This @WSJ Editorial Board piece, which has the jingoism of Rudyard Kipling's writings, deserves a fuller response. But in this thread I'm going to focus on one particular sentence in the opinion to help enlighten the thinking of our 'friends' at the @WSJ. 
That sentence is:

"It’s not clear developing countries even have the ability to manufacture large-scale, complex technologies like Moderna’s mRNA vaccine or Eli Lilly’s monoclonal antibody cocktail—let alone distribute them."
Putting aside the @WSJ's superiority complex, it's worth looking at some examples in the past where similar statements made by those in the western hemisphere about the scientific/technological abilities of countries in the global south have been proven wrong.

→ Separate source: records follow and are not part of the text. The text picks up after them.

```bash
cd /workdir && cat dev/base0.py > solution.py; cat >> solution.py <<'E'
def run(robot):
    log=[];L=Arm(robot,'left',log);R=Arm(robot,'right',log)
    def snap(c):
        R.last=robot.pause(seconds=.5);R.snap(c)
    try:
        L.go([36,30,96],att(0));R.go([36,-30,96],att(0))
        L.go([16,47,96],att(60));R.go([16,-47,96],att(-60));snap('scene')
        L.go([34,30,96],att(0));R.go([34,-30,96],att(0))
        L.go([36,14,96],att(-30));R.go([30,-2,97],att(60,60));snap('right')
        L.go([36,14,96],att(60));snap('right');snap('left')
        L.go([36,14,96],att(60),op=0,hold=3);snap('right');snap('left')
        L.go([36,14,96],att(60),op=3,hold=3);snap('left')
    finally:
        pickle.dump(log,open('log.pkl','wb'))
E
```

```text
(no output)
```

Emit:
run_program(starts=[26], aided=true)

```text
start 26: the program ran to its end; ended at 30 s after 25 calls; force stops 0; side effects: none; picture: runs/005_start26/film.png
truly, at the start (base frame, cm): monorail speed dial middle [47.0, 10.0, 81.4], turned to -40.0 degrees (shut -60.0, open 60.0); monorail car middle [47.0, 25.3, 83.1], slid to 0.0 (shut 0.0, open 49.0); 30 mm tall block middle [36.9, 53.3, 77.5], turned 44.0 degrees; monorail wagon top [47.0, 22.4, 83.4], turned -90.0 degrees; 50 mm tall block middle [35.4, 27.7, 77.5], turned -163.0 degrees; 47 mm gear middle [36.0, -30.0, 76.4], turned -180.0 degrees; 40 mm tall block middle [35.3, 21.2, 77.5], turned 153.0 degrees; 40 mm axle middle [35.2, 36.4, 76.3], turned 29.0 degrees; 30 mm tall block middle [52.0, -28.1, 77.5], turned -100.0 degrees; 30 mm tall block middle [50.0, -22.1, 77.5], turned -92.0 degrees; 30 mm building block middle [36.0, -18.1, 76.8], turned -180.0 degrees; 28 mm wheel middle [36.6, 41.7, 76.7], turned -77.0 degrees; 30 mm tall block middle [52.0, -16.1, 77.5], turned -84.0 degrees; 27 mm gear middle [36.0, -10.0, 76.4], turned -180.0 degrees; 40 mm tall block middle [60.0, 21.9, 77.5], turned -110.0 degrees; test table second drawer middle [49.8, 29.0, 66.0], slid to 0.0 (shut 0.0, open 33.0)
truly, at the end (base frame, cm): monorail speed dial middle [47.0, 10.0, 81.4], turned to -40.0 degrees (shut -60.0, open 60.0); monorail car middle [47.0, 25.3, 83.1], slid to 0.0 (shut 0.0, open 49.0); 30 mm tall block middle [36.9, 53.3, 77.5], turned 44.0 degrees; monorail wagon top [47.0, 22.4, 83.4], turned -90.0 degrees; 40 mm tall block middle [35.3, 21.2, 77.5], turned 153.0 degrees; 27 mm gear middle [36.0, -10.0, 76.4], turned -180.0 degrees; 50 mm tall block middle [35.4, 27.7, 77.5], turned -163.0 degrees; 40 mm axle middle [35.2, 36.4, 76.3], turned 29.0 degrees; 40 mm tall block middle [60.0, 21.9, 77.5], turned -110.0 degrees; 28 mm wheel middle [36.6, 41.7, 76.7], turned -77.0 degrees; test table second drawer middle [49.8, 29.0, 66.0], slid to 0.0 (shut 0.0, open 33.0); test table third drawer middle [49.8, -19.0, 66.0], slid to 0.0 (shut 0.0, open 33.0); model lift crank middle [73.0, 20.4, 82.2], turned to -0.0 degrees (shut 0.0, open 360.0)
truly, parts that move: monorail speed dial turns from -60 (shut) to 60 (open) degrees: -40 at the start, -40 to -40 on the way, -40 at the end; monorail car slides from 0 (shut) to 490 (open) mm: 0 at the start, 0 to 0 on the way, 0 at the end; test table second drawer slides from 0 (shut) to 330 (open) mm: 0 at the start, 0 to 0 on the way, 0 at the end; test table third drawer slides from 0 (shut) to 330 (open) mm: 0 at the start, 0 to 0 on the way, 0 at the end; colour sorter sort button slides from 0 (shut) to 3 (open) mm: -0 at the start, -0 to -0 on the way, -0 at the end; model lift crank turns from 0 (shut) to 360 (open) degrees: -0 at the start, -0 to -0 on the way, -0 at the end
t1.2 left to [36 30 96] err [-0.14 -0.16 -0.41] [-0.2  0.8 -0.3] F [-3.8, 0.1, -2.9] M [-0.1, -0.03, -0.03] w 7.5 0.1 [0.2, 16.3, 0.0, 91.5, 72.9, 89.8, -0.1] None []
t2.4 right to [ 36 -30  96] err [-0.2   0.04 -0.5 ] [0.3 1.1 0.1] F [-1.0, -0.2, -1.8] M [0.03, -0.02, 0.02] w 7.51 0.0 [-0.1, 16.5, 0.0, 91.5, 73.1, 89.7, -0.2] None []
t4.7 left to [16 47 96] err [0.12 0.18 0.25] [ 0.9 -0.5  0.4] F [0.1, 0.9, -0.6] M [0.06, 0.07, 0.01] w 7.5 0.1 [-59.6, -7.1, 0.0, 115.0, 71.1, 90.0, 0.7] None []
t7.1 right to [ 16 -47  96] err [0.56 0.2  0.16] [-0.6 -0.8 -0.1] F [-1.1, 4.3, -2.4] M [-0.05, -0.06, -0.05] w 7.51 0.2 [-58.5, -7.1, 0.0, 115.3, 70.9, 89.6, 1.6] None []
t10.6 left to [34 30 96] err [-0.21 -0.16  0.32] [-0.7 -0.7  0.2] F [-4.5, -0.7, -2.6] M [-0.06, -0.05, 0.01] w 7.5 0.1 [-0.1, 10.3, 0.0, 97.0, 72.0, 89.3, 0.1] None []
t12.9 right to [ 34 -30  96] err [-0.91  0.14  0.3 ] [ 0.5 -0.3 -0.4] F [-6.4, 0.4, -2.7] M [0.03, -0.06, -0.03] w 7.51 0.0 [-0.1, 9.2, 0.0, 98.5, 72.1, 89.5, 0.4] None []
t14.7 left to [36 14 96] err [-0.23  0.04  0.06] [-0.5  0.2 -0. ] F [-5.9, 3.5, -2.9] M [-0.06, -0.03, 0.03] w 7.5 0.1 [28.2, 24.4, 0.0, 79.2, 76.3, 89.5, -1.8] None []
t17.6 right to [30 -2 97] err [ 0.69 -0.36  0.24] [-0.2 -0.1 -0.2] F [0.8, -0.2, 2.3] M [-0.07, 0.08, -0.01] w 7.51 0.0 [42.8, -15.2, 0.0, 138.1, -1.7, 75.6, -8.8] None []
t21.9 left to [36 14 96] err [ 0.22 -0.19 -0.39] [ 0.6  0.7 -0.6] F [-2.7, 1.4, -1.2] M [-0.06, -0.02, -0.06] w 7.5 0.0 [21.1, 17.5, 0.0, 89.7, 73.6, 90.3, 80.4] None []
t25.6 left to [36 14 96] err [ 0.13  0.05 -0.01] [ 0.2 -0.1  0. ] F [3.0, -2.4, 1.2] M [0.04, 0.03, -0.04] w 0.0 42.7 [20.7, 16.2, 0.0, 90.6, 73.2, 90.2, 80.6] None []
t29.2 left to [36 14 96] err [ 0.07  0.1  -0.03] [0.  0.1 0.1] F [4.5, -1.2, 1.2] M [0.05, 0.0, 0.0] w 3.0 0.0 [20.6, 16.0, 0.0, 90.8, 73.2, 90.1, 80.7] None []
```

Case 1: In the 80s Merck and GSK had developed recombinant vaccines and held a monopoly with over 90 patents covering manufacturing processes. @WHO recommended every child be vaccinated but at $US23 a dose most Indian families could not afford.
Step in Shantha Biotechnics (later acquired by Sanofi). When the founder of Shantha approached a western firm for tech transfer, he was told: "even if you can afford to buy the technology your scientists cannot understand recombinant technology in the least".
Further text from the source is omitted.